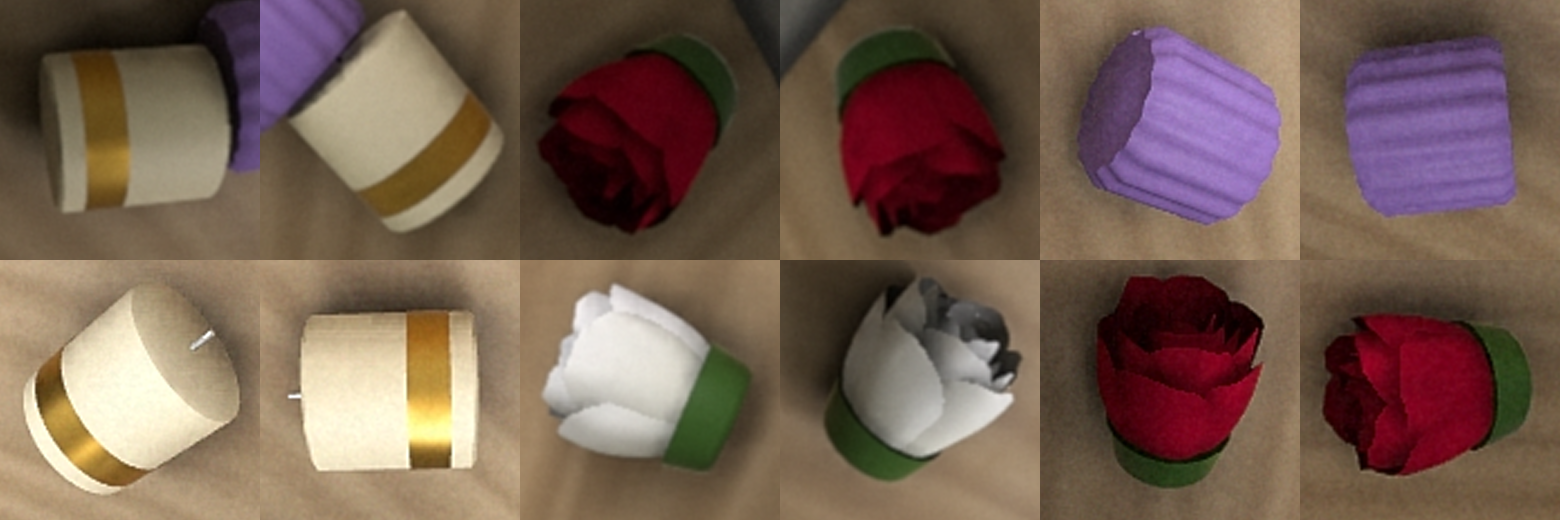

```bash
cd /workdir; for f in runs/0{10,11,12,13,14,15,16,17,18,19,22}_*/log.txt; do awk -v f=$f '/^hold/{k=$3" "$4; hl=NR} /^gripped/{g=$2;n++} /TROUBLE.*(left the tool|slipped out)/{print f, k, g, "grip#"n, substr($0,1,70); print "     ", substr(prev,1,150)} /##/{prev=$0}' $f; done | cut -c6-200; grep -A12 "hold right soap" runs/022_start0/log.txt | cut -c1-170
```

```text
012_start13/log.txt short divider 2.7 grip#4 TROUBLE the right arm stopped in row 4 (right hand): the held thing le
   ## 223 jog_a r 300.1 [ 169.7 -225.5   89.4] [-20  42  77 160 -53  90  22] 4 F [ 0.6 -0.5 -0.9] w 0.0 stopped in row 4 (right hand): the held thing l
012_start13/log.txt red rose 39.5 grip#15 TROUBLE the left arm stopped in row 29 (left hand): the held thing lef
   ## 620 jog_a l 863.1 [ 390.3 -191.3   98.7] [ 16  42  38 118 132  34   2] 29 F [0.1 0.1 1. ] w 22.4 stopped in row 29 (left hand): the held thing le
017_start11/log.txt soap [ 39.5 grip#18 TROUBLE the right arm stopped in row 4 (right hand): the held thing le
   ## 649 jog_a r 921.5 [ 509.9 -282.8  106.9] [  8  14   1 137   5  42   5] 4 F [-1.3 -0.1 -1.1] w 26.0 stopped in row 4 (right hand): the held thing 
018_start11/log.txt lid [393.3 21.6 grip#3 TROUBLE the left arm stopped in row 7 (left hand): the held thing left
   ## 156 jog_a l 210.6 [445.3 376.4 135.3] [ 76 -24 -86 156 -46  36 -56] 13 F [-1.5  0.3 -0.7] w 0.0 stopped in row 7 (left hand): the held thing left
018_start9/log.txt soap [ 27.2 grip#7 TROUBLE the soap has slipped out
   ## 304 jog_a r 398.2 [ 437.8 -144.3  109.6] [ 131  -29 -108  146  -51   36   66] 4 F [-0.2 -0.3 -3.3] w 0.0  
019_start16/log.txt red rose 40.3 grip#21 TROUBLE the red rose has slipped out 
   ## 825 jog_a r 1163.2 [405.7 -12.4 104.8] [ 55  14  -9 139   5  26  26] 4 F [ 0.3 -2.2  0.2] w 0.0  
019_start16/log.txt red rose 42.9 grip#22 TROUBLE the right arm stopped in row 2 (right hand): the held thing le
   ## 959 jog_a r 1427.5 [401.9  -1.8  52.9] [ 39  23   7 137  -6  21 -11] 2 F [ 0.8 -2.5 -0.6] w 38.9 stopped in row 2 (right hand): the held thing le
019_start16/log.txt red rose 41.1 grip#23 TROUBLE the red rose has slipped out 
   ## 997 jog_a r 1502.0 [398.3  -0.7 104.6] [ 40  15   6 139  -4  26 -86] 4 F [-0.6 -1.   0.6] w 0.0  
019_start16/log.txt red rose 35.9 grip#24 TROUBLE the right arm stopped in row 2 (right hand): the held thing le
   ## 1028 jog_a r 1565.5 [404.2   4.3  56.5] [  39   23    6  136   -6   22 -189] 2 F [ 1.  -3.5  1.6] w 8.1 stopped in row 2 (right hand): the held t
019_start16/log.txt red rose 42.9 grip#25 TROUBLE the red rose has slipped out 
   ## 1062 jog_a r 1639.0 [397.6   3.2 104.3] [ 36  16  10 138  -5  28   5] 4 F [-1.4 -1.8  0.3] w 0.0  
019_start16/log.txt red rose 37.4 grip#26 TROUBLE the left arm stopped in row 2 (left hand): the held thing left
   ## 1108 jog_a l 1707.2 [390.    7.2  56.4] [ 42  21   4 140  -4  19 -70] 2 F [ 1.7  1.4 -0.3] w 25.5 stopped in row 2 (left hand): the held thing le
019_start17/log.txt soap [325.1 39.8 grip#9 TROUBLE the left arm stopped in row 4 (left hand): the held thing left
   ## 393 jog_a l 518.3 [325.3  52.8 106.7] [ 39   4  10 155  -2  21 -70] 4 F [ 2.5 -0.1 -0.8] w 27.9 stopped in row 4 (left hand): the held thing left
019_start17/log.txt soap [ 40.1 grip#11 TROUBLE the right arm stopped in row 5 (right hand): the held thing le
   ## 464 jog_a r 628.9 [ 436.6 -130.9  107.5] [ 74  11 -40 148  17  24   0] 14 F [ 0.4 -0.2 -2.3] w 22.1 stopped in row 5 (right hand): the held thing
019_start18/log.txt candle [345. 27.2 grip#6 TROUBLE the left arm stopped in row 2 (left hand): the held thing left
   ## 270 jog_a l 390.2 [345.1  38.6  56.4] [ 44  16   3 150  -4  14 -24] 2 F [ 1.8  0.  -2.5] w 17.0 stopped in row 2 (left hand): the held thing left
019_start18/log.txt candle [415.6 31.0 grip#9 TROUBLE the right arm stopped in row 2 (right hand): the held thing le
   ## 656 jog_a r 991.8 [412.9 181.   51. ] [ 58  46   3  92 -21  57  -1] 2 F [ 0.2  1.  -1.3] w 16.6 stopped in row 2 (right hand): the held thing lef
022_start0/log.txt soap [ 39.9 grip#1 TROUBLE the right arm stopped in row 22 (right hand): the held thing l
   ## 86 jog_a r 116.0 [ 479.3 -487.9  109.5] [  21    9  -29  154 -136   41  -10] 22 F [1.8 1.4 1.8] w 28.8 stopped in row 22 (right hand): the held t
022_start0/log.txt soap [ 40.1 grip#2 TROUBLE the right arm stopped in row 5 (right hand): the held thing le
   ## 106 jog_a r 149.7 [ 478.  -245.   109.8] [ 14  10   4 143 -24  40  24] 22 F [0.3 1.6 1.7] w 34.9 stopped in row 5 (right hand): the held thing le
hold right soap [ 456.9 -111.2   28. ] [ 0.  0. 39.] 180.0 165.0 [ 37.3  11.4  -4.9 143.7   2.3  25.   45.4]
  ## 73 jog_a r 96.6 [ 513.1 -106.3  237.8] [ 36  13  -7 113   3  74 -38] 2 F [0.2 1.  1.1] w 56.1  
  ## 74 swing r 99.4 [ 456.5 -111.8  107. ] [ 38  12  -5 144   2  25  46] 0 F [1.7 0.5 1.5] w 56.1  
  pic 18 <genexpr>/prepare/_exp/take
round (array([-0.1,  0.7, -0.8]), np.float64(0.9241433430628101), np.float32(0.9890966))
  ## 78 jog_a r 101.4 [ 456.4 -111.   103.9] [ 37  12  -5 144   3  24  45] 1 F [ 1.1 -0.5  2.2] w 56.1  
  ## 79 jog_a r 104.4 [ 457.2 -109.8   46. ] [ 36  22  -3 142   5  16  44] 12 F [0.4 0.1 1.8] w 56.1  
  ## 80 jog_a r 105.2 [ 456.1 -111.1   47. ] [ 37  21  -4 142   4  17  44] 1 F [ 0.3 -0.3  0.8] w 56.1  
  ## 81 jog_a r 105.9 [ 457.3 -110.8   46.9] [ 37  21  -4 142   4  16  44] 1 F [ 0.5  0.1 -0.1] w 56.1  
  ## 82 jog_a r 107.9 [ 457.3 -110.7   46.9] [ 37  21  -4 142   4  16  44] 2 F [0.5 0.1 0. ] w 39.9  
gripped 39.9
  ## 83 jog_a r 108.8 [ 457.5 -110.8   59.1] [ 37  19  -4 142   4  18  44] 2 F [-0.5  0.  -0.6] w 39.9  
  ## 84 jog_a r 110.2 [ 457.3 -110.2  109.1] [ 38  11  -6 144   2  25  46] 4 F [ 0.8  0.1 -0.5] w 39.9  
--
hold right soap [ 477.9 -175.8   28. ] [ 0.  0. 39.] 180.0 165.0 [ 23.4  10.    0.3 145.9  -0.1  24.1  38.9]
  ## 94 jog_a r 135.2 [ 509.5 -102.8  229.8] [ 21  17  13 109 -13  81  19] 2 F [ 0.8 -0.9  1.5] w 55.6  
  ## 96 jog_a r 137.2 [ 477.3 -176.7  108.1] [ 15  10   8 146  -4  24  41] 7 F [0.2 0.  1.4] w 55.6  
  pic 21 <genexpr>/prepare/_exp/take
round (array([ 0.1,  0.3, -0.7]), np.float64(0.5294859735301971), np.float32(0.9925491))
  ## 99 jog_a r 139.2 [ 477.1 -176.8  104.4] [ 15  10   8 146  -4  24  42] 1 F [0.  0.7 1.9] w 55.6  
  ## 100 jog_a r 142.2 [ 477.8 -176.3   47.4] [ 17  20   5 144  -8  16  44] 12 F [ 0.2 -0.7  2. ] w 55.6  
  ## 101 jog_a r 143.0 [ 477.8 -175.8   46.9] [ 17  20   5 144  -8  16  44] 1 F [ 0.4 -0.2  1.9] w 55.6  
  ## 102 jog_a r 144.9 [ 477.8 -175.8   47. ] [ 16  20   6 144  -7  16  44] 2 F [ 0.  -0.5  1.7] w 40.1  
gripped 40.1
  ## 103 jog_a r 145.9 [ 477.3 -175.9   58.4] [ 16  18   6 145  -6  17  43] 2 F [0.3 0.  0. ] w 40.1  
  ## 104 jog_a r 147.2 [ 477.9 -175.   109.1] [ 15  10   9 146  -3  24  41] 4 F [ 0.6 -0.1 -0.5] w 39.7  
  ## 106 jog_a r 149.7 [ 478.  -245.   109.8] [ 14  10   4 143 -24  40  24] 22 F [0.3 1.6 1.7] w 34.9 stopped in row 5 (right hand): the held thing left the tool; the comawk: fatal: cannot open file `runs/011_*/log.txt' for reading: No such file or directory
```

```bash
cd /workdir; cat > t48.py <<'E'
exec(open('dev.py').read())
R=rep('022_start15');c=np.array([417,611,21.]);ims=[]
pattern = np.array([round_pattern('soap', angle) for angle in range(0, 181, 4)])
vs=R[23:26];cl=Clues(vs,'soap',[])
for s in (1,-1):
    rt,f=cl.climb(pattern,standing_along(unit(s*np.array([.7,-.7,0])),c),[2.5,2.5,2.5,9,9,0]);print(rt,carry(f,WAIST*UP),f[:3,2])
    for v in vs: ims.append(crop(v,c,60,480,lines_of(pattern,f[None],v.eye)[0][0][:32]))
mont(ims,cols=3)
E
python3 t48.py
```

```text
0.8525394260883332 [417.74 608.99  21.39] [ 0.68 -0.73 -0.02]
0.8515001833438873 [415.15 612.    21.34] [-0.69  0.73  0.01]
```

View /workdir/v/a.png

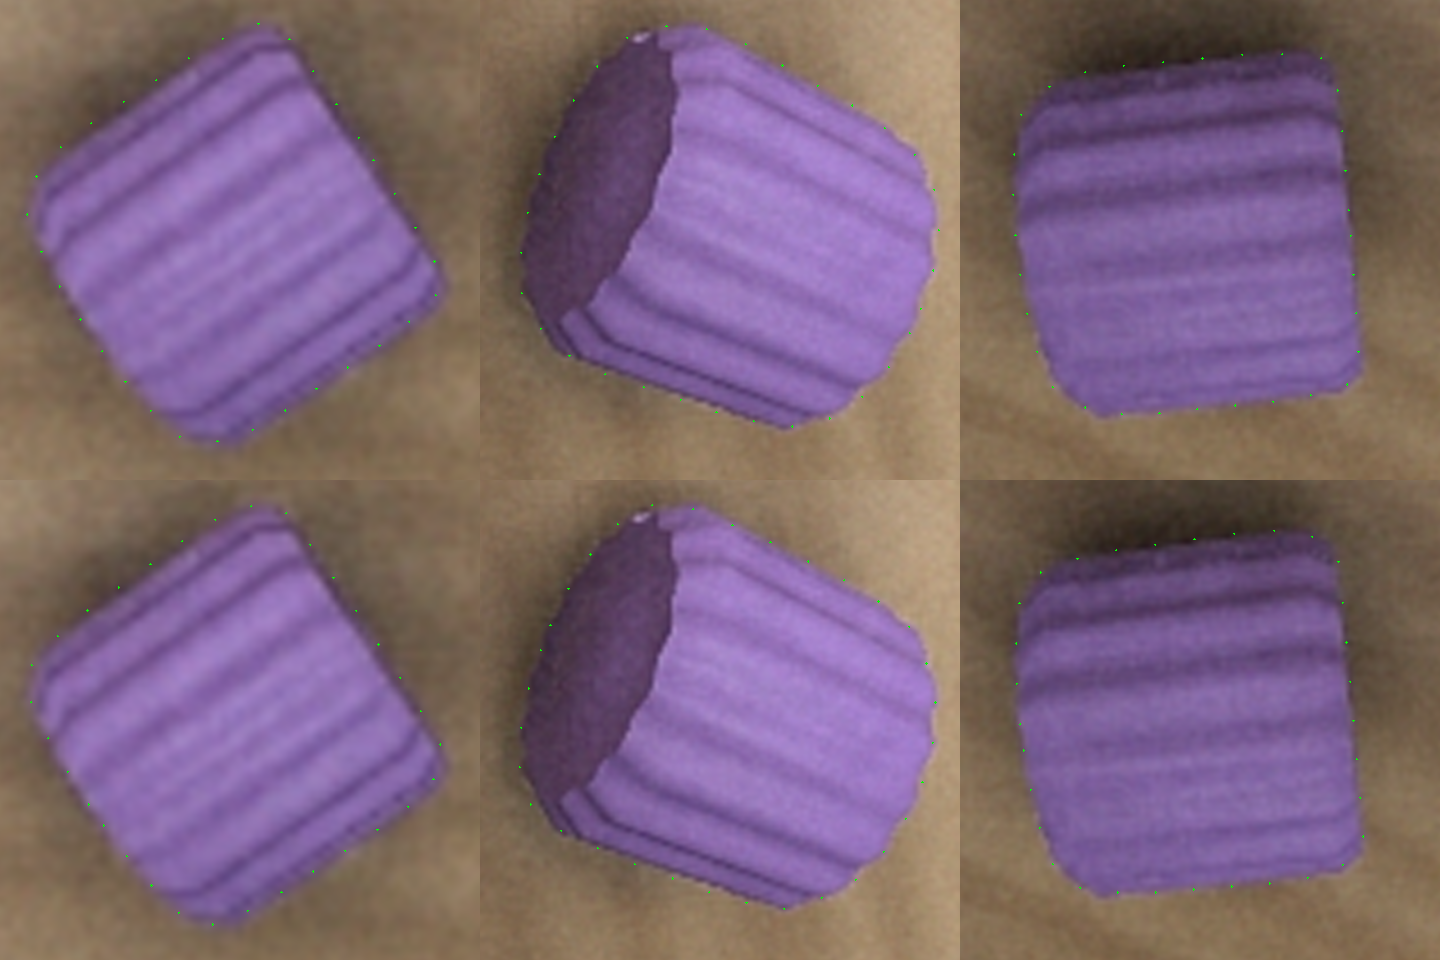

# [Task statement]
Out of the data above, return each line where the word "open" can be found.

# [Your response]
  ## 106 jog_a r 149.7 [ 478.  -245.   109.8] [ 14  10   4 143 -24  40  24] 22 F [0.3 1.6 1.7] w 34.9 stopped in row 5 (right hand): the held thing left the tool; the comawk: fatal: cannot open file `runs/011_*/log.txt' for reading: No such file or directory
exec(open('dev.py').read())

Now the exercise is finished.